Sunday, April 22, 2007

Manga Kakumei! 漫画革命!

Sunday, April 22, 2007

By EVELYN SHIH
STAFF WRITER


# THE DARK GOODBYE: Volume 1, by Frank Marraffino and Drew Rausch; Tokyopop, 192 pages, $9.99.
# KING CITY: Volume 1, by Brandon Graham; Tokyopop, 192 pages, $9.99.


Manga may be a Japanese word, but the genre is no longer the sole providence of the Land of the Rising Sun. Tokyopop's new "global manga" push has resulted in a new crop of mangas that are made in the U.S.A.

"The Dark Goodbye" and "King City" are both American mangas rated for older teens.

The sci-fi "King City" transports us to a dystopian world with a style that combines the rounded touch of Japanese manga with American alternative comic quirkiness, bringing a dark edge.

Its main character, Joe the cat-master, goes on missions impossible for underground bosses by using his cat as a weapon and tool. The cat, when injected with "cat juice," morphs its parts into usable objects and copies keys in its gut.

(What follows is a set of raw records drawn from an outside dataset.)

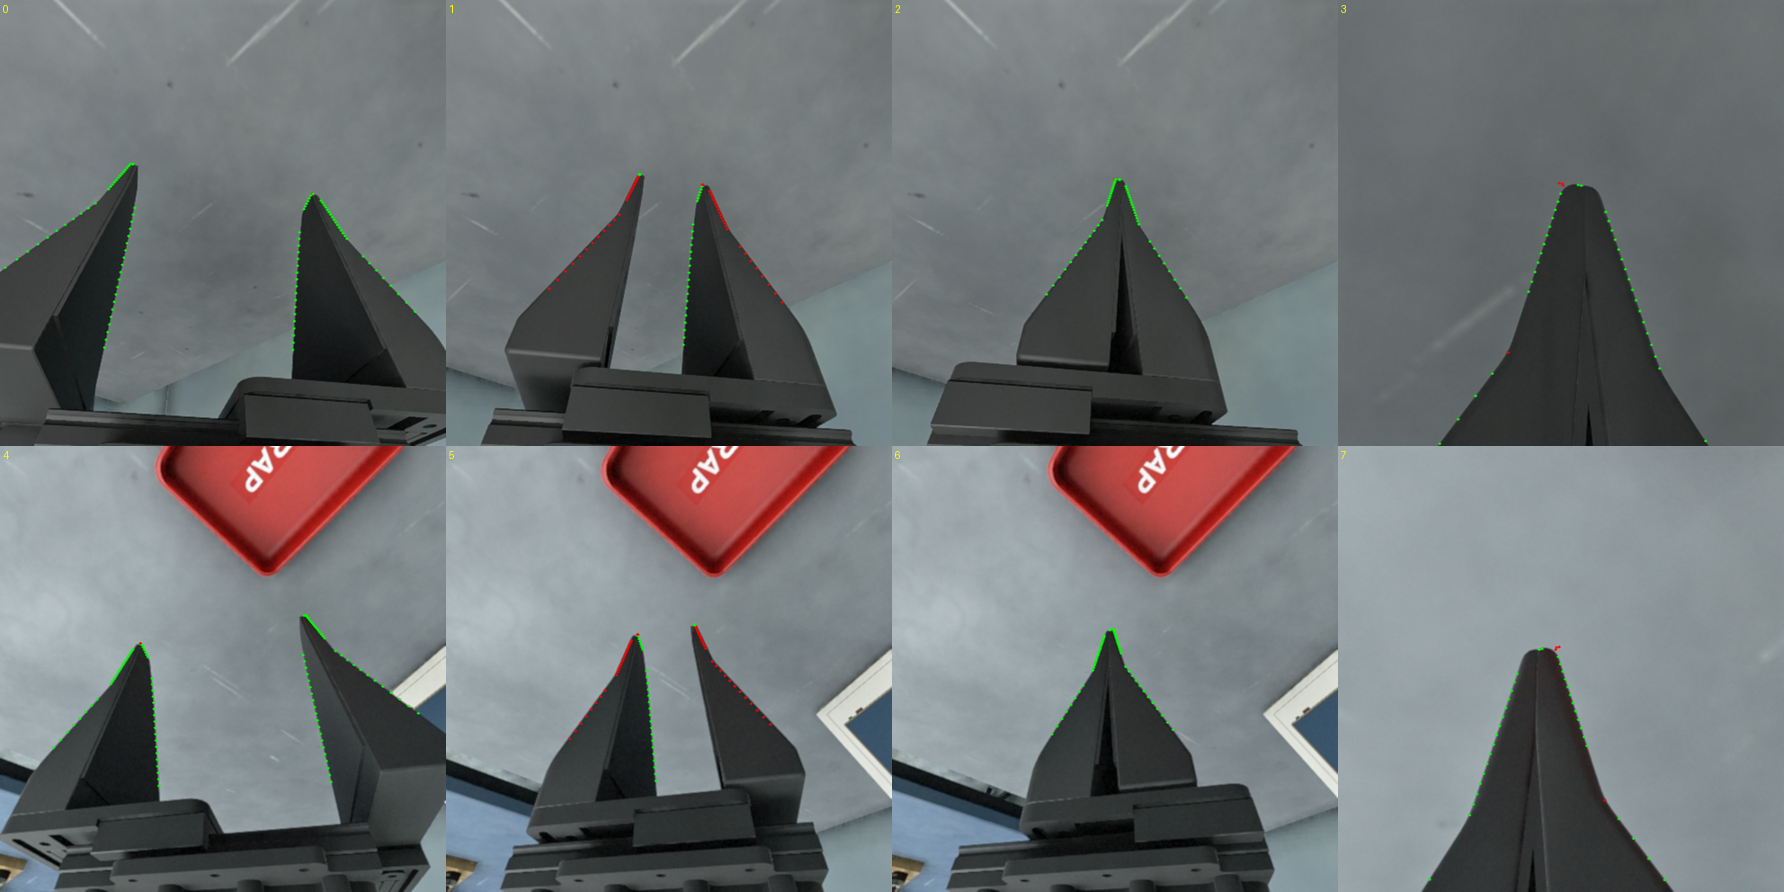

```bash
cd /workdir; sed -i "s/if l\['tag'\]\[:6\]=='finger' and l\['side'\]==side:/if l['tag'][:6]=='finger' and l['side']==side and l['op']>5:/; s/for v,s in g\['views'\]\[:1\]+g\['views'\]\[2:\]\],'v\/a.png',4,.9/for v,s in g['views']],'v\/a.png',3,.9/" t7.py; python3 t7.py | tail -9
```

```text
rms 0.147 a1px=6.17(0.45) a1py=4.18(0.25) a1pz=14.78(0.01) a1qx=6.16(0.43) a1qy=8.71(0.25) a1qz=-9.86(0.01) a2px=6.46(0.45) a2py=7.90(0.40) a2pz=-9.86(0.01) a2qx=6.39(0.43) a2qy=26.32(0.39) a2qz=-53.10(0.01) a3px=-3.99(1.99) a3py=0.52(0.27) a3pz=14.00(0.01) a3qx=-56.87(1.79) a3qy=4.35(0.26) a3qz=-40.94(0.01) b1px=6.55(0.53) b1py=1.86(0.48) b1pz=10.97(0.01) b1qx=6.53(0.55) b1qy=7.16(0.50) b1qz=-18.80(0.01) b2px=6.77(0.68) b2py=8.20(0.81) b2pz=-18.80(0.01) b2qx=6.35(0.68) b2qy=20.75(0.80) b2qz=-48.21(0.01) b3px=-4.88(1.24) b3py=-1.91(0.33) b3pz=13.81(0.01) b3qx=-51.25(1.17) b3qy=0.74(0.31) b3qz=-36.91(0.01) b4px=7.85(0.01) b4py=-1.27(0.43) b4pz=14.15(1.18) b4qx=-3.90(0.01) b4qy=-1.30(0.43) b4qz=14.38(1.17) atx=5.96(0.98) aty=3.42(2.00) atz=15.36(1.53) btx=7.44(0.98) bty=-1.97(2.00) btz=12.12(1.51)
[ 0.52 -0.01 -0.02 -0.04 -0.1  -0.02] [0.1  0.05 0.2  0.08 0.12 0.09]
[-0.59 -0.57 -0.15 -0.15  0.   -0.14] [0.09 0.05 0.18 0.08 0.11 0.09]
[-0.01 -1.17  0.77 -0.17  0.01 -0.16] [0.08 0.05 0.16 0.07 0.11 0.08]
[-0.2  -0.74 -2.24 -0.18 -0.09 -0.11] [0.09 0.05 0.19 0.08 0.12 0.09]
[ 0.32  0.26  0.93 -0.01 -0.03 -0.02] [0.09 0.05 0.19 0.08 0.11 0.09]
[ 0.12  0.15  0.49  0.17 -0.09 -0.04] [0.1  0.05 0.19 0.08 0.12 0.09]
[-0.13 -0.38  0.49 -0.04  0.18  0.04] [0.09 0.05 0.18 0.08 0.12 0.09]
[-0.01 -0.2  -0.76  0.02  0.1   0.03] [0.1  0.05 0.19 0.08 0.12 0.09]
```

Conspiracies threaten to destroy the world with evil magical forces, but Joe isn't trying to save it. Returning to his native King City, something of a ghost town, he's more concerned about his former flame Anna, who is in a relationship with a war veteran. "That girl used to put glue in her hair and jump on the bed and taste like grape candy. And how do you get over that?" muses Joe, staring at his own skater boy image in a bathroom mirror. In the end, it is what he will do to save her that makes him pull out the heroics -- and the cat's secret weapon.

"The Dark Goodbye," a noir horror manga, has a clearer hero in the chronically hung-over gumshoe Max Mason. Think "The Nightmare Before Christmas" meets "Dick Tracy" meets Japanese fantasy manga.

And that's before we meet the man-eating Venus flytraps, squid creatures 20,000 leagues above where they should be and a man whose body is composed of carnivorous insects. Why the monster menagerie? The city is "Los Allende," short for "Puerta a los Allende" -- "gateway to the other side."

Volume 1 is a contained episode in chapters, telling the story of the twins Lavinia and Mary Tillinghast (which is which?) and a powerful corporate family fighting an underground mob in a battle between good and evil (again: which is which?).

Now that's a question with global appeal.